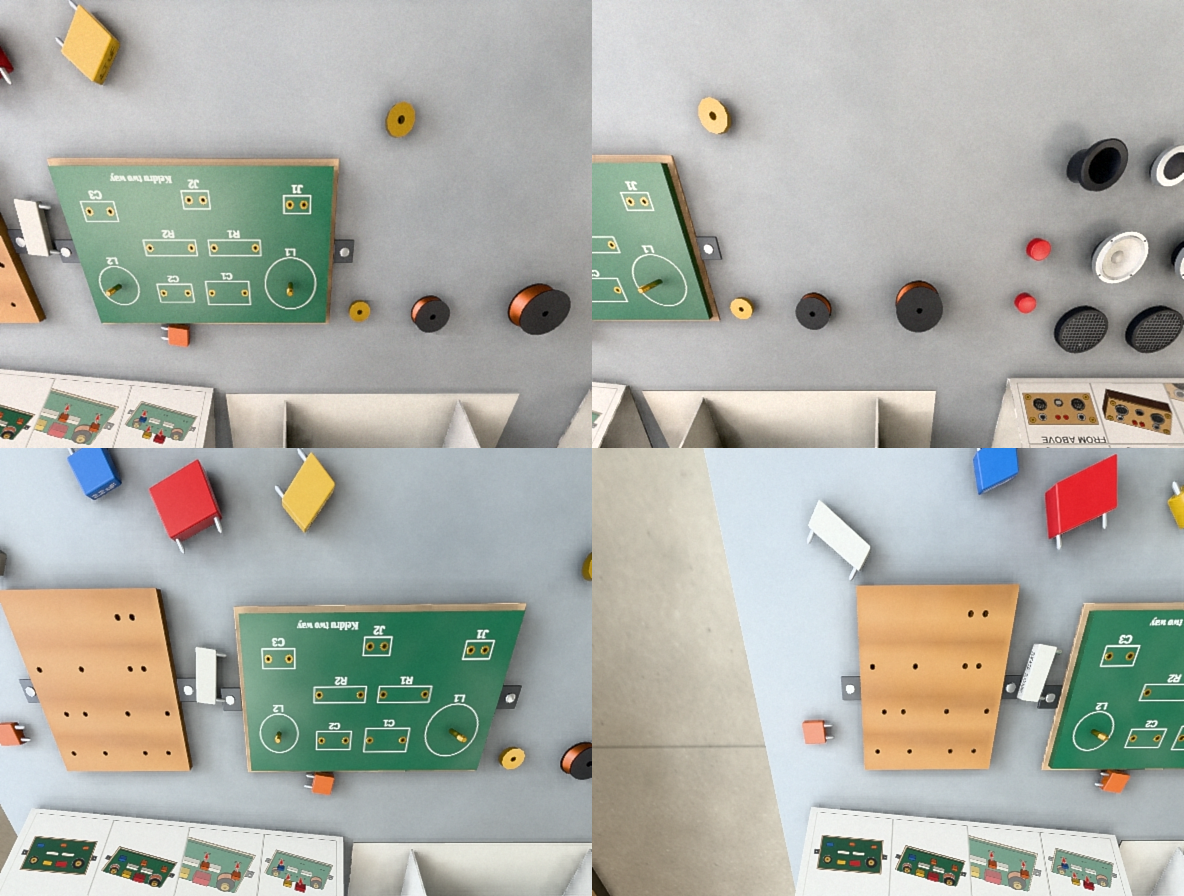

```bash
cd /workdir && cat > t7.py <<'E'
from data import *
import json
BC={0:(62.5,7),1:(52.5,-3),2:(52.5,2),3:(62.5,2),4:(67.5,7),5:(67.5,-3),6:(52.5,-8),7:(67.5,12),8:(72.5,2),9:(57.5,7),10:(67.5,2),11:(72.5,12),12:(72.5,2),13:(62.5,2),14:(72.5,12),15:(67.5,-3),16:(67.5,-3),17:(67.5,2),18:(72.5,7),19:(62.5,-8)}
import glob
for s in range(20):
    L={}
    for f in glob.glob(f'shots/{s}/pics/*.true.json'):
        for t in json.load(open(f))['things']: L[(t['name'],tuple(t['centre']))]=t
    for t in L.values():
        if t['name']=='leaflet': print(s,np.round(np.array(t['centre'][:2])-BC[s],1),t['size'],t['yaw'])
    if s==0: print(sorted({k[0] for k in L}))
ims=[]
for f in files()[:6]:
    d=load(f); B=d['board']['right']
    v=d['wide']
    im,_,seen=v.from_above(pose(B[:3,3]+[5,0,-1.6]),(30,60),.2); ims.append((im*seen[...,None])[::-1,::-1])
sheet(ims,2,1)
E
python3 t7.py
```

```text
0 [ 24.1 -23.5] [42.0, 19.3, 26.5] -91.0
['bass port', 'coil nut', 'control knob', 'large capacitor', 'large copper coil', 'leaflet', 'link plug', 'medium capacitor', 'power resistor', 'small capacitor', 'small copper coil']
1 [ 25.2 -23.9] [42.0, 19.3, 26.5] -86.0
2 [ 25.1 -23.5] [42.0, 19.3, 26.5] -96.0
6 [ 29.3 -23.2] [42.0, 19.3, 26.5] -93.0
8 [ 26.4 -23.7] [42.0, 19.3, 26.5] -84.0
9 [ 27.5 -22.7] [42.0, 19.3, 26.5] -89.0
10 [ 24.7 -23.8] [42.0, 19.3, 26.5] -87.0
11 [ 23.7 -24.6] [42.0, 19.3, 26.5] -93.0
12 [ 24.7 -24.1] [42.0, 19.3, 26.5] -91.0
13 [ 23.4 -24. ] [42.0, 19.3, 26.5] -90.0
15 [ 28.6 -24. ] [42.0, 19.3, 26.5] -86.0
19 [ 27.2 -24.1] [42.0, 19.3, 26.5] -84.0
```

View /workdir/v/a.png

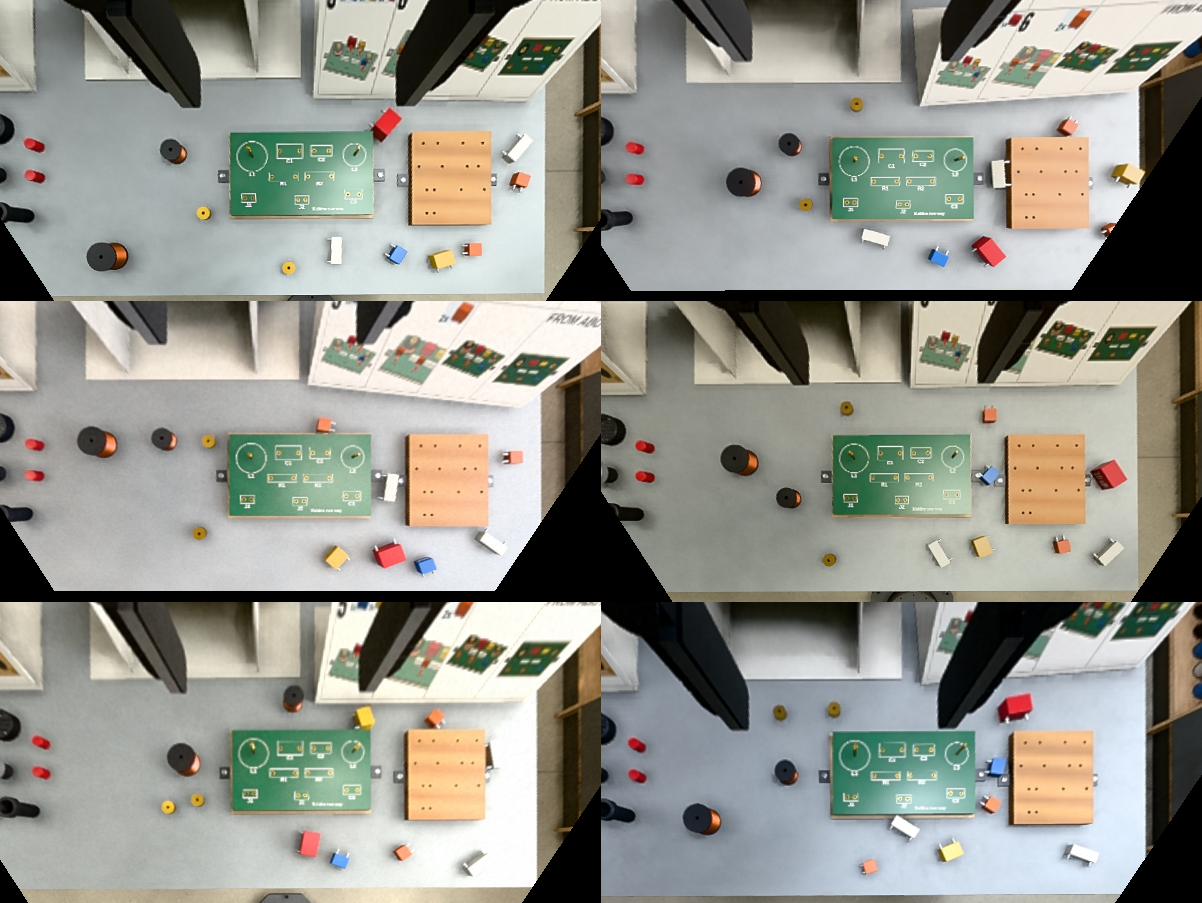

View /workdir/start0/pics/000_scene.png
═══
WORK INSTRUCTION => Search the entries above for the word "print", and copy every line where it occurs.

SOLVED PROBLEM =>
        if t['name']=='leaflet': print(s,np.round(np.array(t['centre'][:2])-BC[s],1),t['size'],t['yaw'])
    if s==0: print(sorted({k[0] for k in L}))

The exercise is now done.